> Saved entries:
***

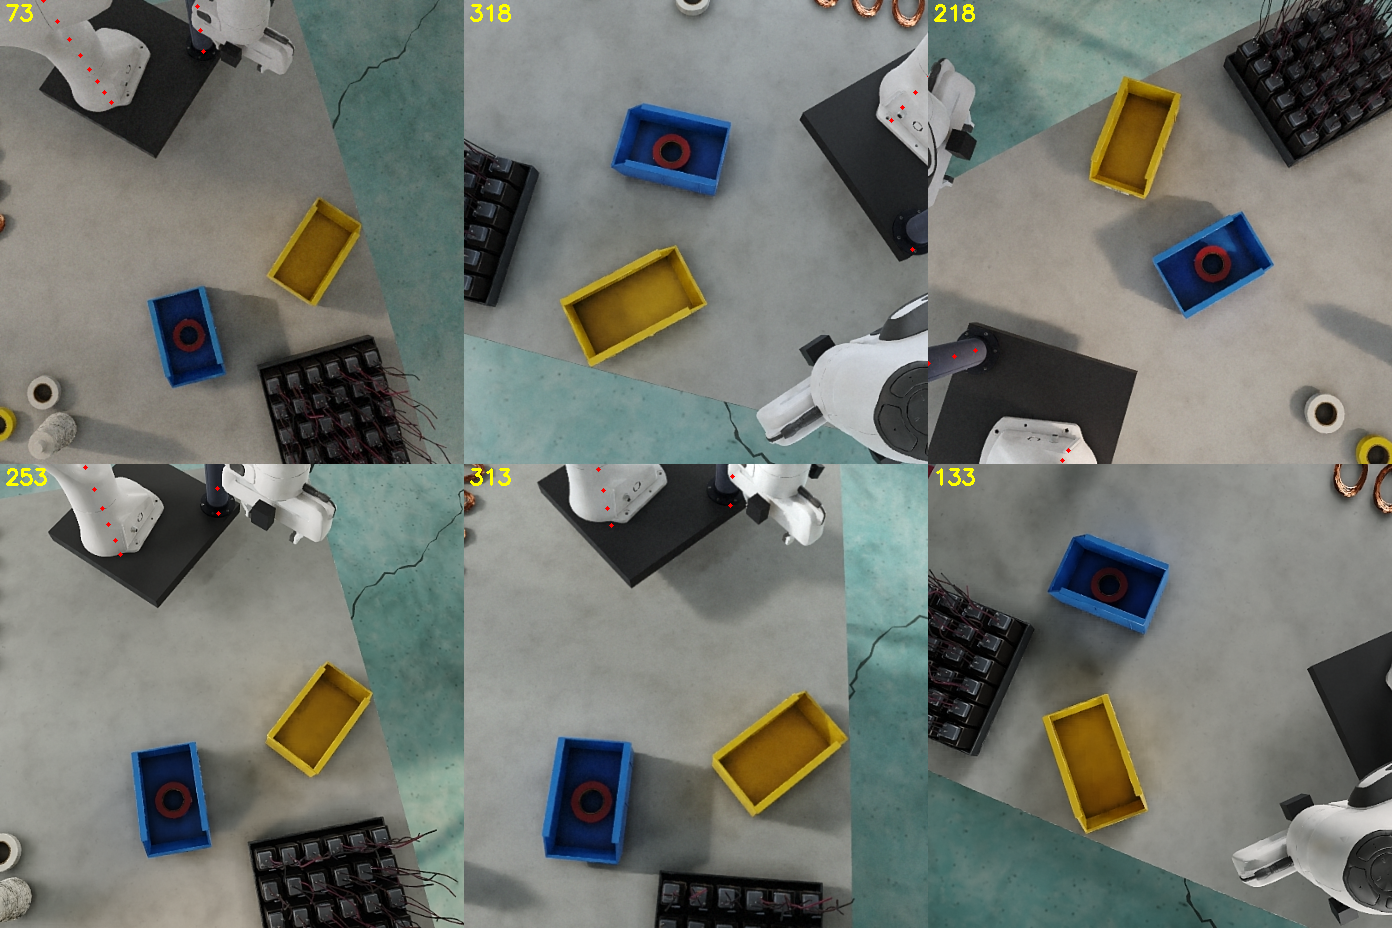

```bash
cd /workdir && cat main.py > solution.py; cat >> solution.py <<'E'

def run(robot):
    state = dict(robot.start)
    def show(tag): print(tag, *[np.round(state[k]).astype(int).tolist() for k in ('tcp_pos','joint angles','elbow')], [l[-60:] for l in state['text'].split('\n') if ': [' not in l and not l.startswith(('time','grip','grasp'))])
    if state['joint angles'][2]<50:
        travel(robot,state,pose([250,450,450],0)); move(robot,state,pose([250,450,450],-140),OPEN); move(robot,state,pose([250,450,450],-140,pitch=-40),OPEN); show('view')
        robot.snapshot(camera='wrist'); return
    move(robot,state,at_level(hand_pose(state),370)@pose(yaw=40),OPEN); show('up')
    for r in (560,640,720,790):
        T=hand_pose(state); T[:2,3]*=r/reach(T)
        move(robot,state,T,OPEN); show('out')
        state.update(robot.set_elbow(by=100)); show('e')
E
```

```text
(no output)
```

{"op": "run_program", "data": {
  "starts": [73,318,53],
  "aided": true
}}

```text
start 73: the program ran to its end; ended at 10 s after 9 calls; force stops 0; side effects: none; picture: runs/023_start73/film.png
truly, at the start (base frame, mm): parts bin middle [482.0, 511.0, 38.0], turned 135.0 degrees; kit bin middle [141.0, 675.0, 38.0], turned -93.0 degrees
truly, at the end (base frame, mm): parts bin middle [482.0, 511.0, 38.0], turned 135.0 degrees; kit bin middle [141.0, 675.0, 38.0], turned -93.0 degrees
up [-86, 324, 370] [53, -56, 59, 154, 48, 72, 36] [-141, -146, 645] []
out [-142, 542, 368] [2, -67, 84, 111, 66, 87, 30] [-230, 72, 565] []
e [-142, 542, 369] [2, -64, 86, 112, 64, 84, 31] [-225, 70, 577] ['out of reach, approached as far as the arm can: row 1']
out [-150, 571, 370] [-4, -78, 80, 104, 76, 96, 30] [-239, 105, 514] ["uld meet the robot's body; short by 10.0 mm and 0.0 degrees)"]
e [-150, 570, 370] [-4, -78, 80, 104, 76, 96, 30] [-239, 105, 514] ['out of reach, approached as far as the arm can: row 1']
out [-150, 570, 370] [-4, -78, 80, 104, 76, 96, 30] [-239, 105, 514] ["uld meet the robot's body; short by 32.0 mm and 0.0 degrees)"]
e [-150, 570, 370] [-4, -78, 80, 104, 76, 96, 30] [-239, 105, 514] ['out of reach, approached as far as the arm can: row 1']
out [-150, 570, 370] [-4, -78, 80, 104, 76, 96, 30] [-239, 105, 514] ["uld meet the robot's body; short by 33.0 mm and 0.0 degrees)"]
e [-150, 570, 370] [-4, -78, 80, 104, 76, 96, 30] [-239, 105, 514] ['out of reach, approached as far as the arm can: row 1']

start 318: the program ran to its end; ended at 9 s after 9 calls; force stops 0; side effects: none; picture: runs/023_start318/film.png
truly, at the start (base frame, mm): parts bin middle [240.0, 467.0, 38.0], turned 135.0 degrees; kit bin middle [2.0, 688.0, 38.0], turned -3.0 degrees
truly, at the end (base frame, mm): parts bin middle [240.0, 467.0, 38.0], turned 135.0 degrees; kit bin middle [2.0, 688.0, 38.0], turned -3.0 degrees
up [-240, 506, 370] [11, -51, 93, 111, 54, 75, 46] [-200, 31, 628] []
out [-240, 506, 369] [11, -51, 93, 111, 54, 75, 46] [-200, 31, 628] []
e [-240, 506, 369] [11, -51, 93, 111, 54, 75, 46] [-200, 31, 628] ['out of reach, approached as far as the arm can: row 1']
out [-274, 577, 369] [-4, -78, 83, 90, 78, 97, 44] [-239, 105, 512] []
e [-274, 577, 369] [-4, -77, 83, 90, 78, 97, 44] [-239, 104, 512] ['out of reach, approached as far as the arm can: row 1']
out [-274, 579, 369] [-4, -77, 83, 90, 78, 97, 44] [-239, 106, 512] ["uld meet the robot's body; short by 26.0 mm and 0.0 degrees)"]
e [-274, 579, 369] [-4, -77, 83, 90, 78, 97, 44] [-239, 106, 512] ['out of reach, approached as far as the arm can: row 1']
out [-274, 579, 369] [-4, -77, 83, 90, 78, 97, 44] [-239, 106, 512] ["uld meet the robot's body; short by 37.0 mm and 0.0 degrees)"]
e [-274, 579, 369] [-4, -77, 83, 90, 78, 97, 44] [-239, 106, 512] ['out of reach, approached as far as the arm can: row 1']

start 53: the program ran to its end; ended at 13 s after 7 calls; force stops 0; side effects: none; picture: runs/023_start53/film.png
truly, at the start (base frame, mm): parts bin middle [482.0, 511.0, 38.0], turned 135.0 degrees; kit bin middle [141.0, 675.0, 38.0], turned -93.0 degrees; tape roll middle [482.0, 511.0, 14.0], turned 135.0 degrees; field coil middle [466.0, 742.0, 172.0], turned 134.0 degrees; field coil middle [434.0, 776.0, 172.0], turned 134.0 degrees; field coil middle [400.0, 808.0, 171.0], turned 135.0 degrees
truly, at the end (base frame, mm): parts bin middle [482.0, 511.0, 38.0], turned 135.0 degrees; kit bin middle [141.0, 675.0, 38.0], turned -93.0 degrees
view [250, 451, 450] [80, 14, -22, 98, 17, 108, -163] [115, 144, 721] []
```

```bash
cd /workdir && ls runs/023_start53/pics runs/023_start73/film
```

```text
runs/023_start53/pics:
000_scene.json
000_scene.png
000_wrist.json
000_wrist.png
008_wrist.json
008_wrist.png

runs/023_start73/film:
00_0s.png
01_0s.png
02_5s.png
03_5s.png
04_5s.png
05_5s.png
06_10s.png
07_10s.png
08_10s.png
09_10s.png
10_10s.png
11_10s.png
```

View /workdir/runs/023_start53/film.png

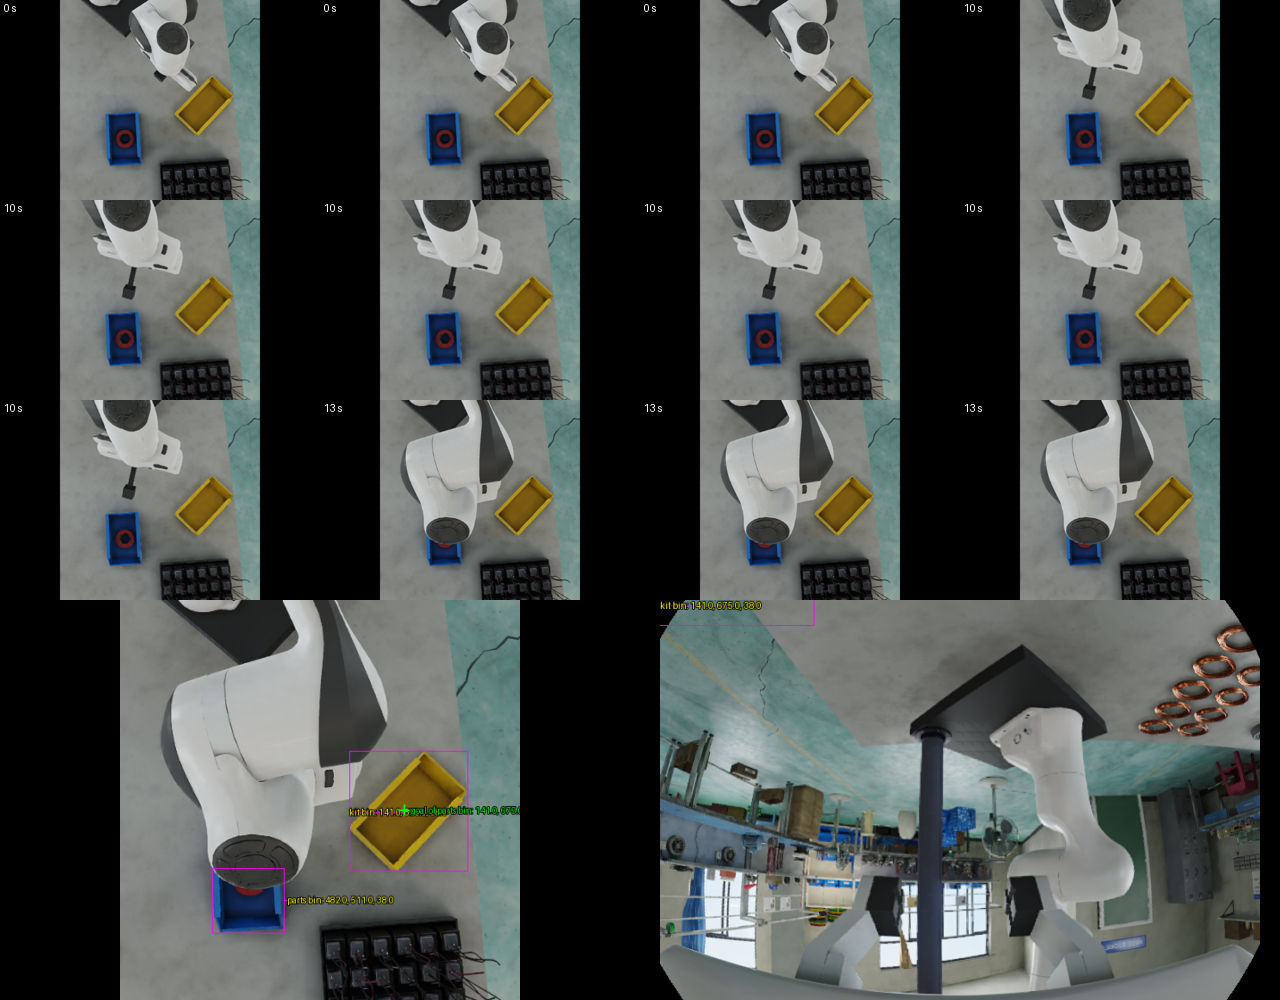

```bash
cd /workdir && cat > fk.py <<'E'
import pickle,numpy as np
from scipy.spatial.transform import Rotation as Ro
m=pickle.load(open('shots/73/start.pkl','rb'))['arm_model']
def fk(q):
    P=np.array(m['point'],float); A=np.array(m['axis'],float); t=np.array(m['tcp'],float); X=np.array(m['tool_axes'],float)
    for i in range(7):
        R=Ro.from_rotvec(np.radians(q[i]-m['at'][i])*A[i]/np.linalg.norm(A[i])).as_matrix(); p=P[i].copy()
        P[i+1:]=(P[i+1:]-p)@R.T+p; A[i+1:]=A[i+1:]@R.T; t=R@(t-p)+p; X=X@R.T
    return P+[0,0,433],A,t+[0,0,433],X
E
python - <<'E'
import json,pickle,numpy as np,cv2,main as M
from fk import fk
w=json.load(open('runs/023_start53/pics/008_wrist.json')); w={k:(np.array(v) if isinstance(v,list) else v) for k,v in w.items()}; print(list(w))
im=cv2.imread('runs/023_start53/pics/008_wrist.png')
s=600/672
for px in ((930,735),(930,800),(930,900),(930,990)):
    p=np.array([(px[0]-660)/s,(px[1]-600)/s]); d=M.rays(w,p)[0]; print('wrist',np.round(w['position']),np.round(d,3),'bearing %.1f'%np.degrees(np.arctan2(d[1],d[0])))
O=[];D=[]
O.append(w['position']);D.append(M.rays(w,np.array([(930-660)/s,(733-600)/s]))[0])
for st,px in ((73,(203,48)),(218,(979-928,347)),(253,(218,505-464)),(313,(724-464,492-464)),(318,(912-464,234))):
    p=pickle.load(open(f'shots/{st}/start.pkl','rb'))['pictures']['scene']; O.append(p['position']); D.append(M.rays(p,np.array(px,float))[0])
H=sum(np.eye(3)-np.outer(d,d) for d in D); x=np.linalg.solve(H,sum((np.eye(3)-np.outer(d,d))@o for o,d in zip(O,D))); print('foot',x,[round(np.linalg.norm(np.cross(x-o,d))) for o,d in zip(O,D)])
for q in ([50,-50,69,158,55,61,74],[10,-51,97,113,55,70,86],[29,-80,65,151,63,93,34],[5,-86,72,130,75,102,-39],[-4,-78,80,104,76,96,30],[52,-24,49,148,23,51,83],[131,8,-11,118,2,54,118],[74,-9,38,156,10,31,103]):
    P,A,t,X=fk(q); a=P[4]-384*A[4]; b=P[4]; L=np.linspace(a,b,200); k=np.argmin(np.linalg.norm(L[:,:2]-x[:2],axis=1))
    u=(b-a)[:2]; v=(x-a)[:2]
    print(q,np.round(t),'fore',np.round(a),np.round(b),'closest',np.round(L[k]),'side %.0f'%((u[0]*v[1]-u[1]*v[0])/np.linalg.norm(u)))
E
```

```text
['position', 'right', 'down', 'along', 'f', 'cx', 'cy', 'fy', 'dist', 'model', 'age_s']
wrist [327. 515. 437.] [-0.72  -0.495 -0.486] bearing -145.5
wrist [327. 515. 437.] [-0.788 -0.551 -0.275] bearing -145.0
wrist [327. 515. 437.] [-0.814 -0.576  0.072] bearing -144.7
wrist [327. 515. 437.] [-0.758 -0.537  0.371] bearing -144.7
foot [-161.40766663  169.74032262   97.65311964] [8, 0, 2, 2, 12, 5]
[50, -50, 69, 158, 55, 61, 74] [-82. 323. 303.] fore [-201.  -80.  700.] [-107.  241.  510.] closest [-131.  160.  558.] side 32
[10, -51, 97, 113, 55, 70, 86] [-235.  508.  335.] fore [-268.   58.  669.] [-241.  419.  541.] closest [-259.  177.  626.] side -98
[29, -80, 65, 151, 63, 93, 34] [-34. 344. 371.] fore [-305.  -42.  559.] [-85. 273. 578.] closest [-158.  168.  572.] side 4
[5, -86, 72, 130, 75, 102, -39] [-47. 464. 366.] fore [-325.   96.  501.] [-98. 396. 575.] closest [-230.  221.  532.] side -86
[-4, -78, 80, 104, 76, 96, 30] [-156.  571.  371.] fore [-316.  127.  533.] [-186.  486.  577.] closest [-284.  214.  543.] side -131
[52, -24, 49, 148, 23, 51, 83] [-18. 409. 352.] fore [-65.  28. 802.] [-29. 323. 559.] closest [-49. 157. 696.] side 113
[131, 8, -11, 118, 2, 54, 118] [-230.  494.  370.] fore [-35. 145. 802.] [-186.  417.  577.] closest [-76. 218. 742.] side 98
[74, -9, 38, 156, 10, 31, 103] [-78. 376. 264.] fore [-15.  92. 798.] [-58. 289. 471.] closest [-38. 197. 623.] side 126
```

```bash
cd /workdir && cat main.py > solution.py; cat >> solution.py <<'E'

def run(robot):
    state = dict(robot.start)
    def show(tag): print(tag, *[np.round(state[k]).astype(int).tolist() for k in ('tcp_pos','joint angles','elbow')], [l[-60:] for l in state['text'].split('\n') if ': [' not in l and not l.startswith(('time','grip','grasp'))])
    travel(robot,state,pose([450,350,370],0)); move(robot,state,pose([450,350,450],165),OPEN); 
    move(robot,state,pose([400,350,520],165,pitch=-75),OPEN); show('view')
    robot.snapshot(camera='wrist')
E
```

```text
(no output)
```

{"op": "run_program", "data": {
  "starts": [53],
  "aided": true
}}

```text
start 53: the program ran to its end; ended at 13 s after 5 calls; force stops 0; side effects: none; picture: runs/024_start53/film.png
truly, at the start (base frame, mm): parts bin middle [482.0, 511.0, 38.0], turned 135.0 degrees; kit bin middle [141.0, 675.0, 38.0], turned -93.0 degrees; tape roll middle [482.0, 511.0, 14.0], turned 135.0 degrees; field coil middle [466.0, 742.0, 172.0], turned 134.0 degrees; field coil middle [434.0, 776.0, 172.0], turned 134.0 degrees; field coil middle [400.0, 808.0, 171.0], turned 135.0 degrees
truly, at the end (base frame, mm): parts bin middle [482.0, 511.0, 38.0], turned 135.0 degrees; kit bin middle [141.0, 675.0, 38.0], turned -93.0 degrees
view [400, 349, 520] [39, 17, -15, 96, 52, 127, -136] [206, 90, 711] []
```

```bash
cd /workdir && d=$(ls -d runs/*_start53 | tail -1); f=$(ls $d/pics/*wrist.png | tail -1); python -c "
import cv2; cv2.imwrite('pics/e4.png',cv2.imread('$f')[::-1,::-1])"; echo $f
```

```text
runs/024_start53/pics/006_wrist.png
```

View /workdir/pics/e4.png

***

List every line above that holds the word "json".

000_scene.json
000_wrist.json
008_wrist.json
import json,pickle,numpy as np,cv2,main as M
w=json.load(open('runs/023_start53/pics/008_wrist.json')); w={k:(np.array(v) if isinstance(v,list) else v) for k,v in w.items()}; print(list(w))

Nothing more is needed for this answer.